Aujourd’hui, la biologie de synthèse nous confronte au projet de créer de novo des cellules vivantes, des bactéries pour commencer -au rêve de créer et de maîtriser des « machines vivantes ». Mais que signifie la notion de « machine vivante » si ce qui différencie le vivant des machines est sa capacité à se reproduire, à évoluer et à faire émerger la nouveauté ? Comment aborder un tel projet avec un état d’esprit d’« ingénieur » sans tenir compte du fait qu’il s’agit de construire des objets dotés de la propriété de surprendre l’« ingénieur » et de lui échapper ? N’y a-t-il pas, au cœur-même du projet, une contradiction entre le rêve extraordinaire d’être capable -enfin- de créer véritablement la vie et l’espoir implicite qu’il ne s’agirait pas réellement de vie, parce qu’elle n’évoluerait que dans les directions que nous lui aurions imposées ? Suffit-il de donner au vivant un projet, dont il a été jusque là dépourvu, pour qu’il perde soudain sa capacité à s’inventer ? Suffit-il d’être capable de faire émerger instantanément le vivant pour ne plus avoir à tenir compte de l’épaisseur de temps, des méandres de l’histoire et de la contingence qui nous ont donné naissance ? Devrions-nous d’abord mieux comprendre la vie avant d’essayer de la créer ou décider d’emblée de la créer le plus vite possible dans l’espoir de pouvoir mieux la comprendre ? Comment distinguer entre ce que l’on souhaiterait créer parce qu’on en désire la présence, et ce que l’on ferait naître simplement pour comprendre de quoi il s’agit, et dont on se retrouverait soudain -a posteriori- responsable ? Comment réussir à conserver le respect de la vie dès lors que nous la produirions comme un simple artefact ? Comment continuer à réinventer le dialogue entre nature et culture, dès lors que la nature elle-même se réduirait à une simple création de la culture ? Deviendrions-nous plus libres de l’emprise de la nature, ou au contraire prisonniers de nos propres réalisations ?
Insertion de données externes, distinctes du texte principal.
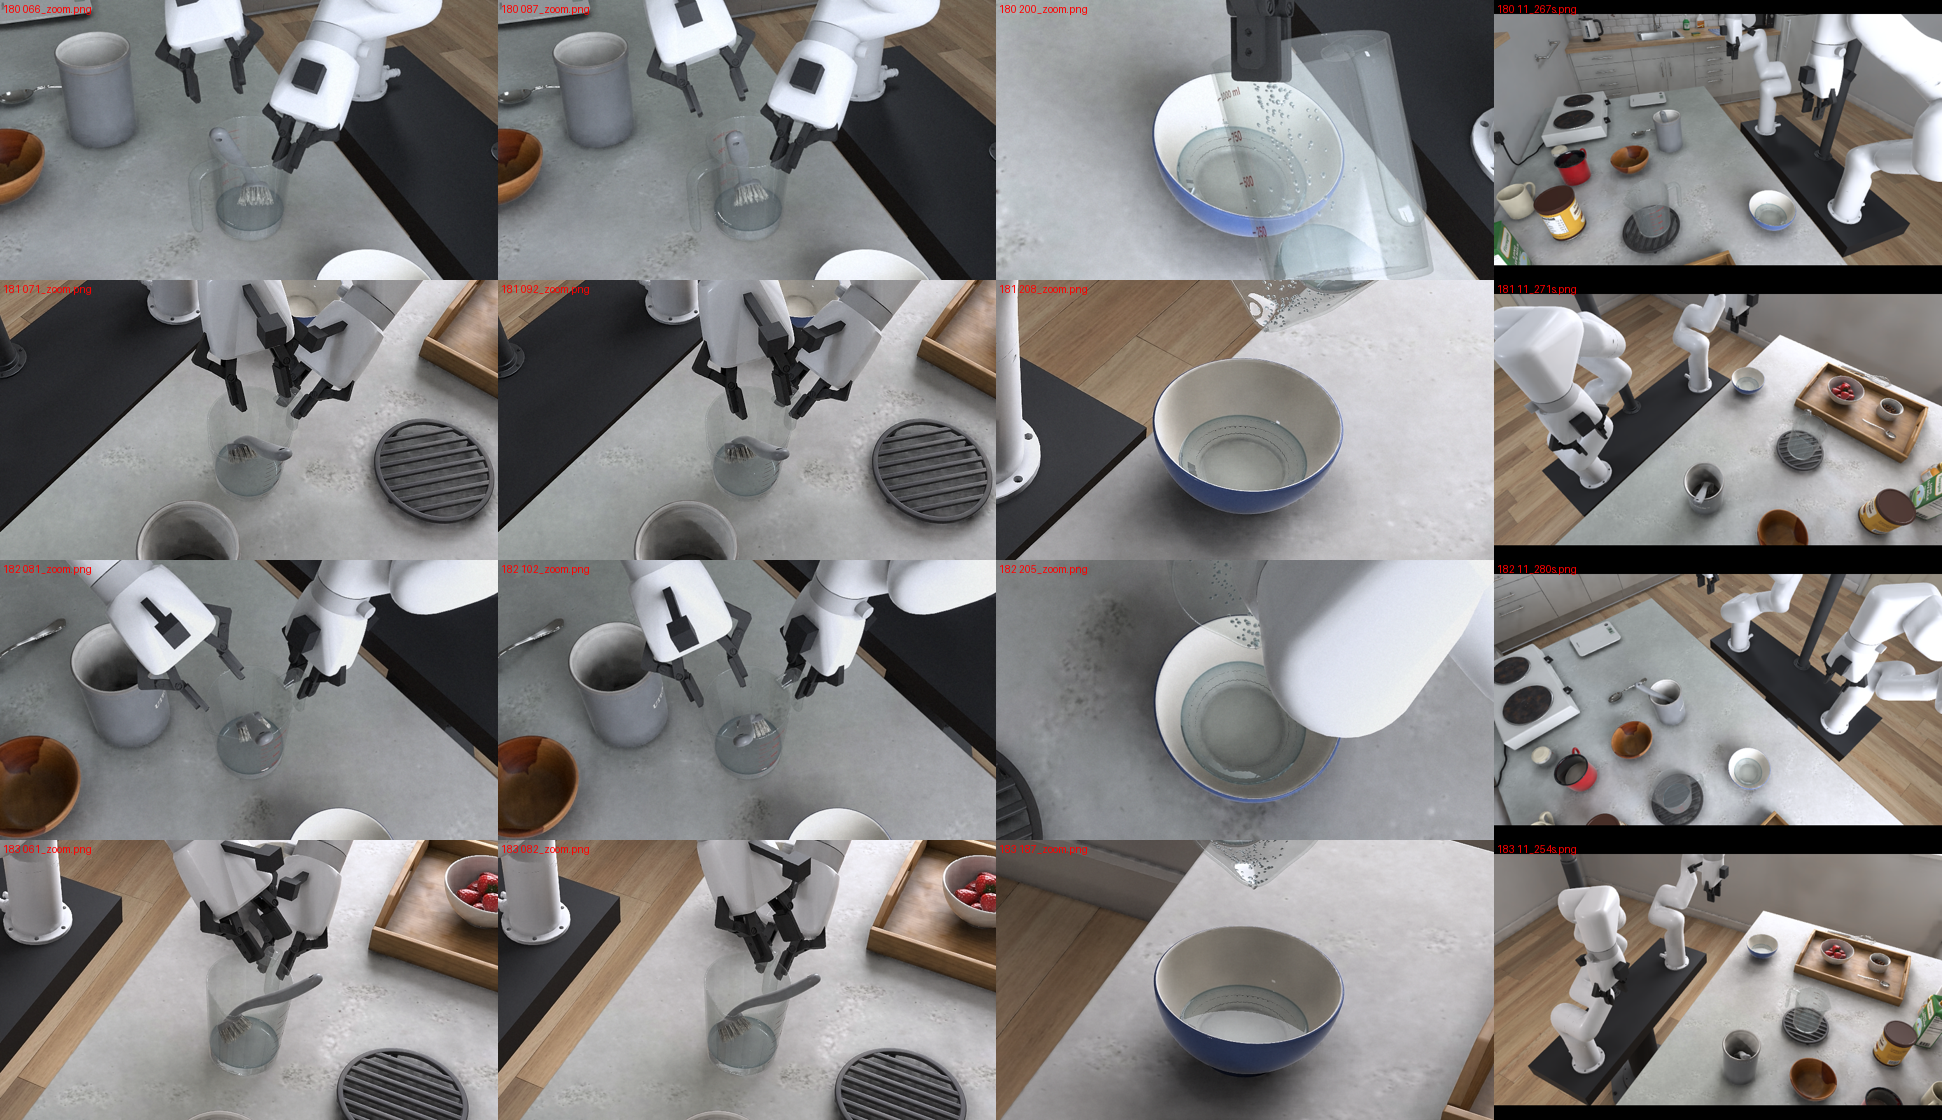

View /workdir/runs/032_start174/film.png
Ce sont ces questions anciennes que la biologie de synthèse revisite en les reposant en des termes radicalement nouveaux. Avant toute interrogation sur les notions de risque et de bénéfice, de maîtrise et de transgression, la première obligation en matière de recherche et d’éthique est, à mon sens, d’approfondir le questionnement sur la signification et les enjeux mêmes du projet. Si l’on peut -et doit- discuter de l’opportunité d’un moratoire, comme celui d’Asilomar, il y a trente ans, lors de l’émergence des premières possibilités de manipulation génétique, l’essentiel est de parvenir à ouvrir un espace et un temps à la réflexion et au débat. Et de continuer à retisser le lien toujours fragile entre la démarche de recherche biologique -l’interrogation sur ce que nous sommes capables de comprendre et de faire- et la démarche de réflexion éthique -l’interrogation sur ce que nous souhaitons devenir, sur la manière dont nous voulons librement inventer notre avenir.